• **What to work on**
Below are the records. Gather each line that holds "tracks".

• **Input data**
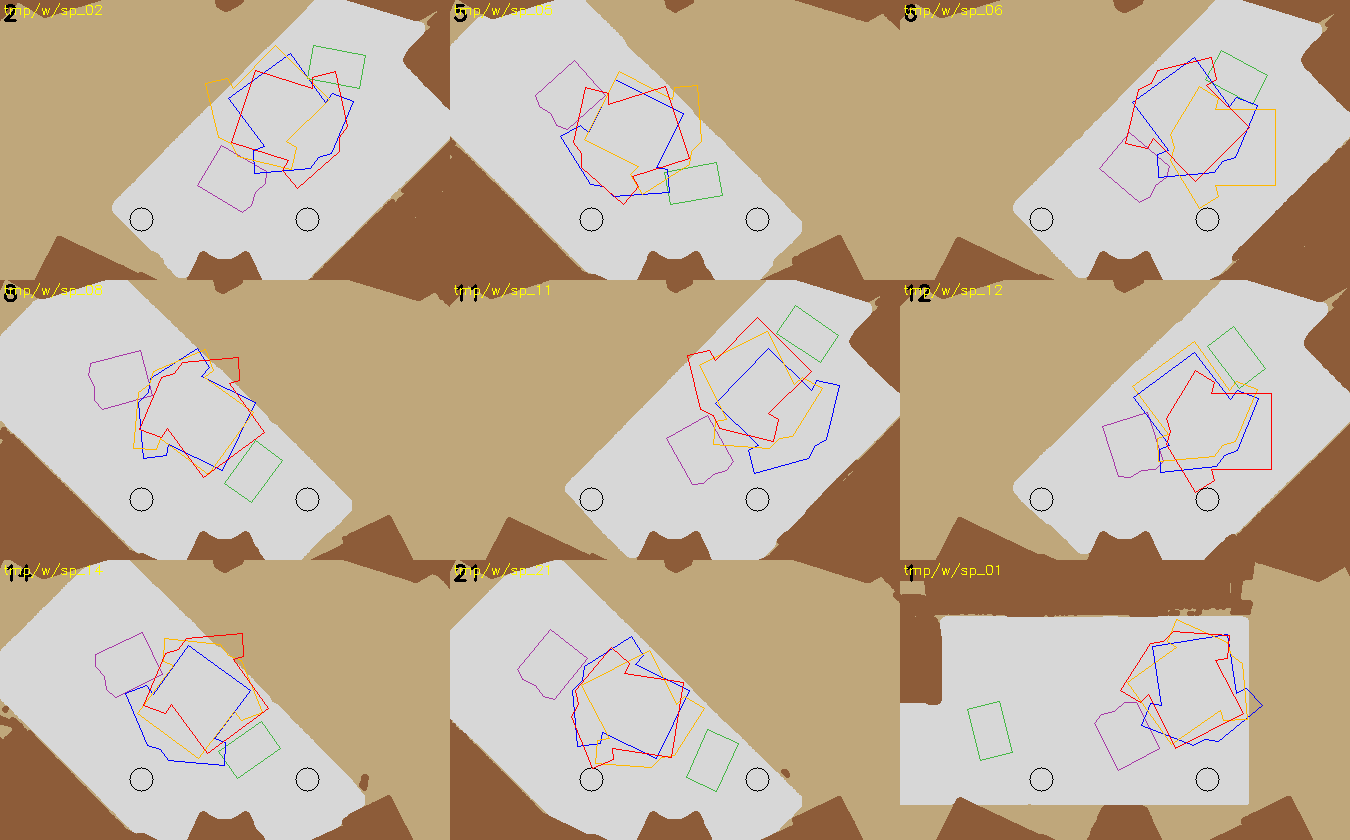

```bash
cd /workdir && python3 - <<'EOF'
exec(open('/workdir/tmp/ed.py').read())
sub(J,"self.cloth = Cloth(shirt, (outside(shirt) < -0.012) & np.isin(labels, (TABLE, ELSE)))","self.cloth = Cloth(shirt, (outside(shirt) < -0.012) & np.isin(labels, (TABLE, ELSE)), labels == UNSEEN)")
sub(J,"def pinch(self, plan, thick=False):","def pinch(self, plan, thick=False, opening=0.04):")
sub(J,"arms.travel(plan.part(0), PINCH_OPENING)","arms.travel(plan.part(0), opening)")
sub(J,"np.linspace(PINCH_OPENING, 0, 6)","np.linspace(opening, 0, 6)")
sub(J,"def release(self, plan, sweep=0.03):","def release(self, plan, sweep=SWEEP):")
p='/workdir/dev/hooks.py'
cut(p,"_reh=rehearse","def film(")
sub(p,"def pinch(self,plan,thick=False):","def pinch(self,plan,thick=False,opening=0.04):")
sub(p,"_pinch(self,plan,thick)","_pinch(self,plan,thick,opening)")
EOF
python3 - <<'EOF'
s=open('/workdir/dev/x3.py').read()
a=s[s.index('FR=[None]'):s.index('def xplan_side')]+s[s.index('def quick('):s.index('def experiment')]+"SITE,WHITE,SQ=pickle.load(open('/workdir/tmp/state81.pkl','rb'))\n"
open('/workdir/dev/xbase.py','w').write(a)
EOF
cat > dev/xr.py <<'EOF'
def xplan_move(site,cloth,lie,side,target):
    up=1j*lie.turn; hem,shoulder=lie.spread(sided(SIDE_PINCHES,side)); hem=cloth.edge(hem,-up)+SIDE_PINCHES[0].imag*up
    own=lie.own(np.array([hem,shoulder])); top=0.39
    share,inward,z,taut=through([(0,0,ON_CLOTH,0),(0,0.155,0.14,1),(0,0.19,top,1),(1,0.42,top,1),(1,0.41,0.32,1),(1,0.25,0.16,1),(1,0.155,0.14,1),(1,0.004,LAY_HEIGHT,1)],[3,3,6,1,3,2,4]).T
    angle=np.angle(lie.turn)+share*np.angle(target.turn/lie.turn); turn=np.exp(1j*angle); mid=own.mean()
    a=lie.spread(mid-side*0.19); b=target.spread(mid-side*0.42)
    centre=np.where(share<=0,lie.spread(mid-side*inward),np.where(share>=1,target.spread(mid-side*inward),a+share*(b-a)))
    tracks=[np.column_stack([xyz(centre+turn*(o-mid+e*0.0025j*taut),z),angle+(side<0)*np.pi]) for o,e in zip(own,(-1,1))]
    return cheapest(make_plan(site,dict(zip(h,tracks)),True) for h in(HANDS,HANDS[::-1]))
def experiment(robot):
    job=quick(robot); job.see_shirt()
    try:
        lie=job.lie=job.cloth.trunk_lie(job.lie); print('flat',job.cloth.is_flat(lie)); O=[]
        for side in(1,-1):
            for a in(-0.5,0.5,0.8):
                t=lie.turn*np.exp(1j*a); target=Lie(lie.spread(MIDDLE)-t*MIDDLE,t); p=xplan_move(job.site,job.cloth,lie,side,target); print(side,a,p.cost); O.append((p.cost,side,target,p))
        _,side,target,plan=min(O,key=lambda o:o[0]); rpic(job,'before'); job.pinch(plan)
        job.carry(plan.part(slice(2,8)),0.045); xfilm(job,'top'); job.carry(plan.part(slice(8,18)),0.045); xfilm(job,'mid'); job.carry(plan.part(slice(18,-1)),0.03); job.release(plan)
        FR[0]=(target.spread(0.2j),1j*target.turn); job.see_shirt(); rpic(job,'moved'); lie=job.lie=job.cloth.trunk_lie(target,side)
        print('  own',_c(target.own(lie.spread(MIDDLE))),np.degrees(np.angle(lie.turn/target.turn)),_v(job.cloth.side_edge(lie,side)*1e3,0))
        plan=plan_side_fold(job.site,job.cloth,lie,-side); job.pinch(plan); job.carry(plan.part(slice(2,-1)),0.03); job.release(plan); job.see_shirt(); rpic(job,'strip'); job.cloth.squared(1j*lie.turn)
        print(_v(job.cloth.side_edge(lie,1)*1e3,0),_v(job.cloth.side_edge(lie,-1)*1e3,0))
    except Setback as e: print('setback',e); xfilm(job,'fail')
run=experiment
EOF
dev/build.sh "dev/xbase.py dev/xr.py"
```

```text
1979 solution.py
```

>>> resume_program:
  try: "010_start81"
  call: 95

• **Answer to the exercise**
    tracks=[np.column_stack([xyz(centre+turn*(o-mid+e*0.0025j*taut),z),angle+(side<0)*np.pi]) for o,e in zip(own,(-1,1))]
    return cheapest(make_plan(site,dict(zip(h,tracks)),True) for h in(HANDS,HANDS[::-1]))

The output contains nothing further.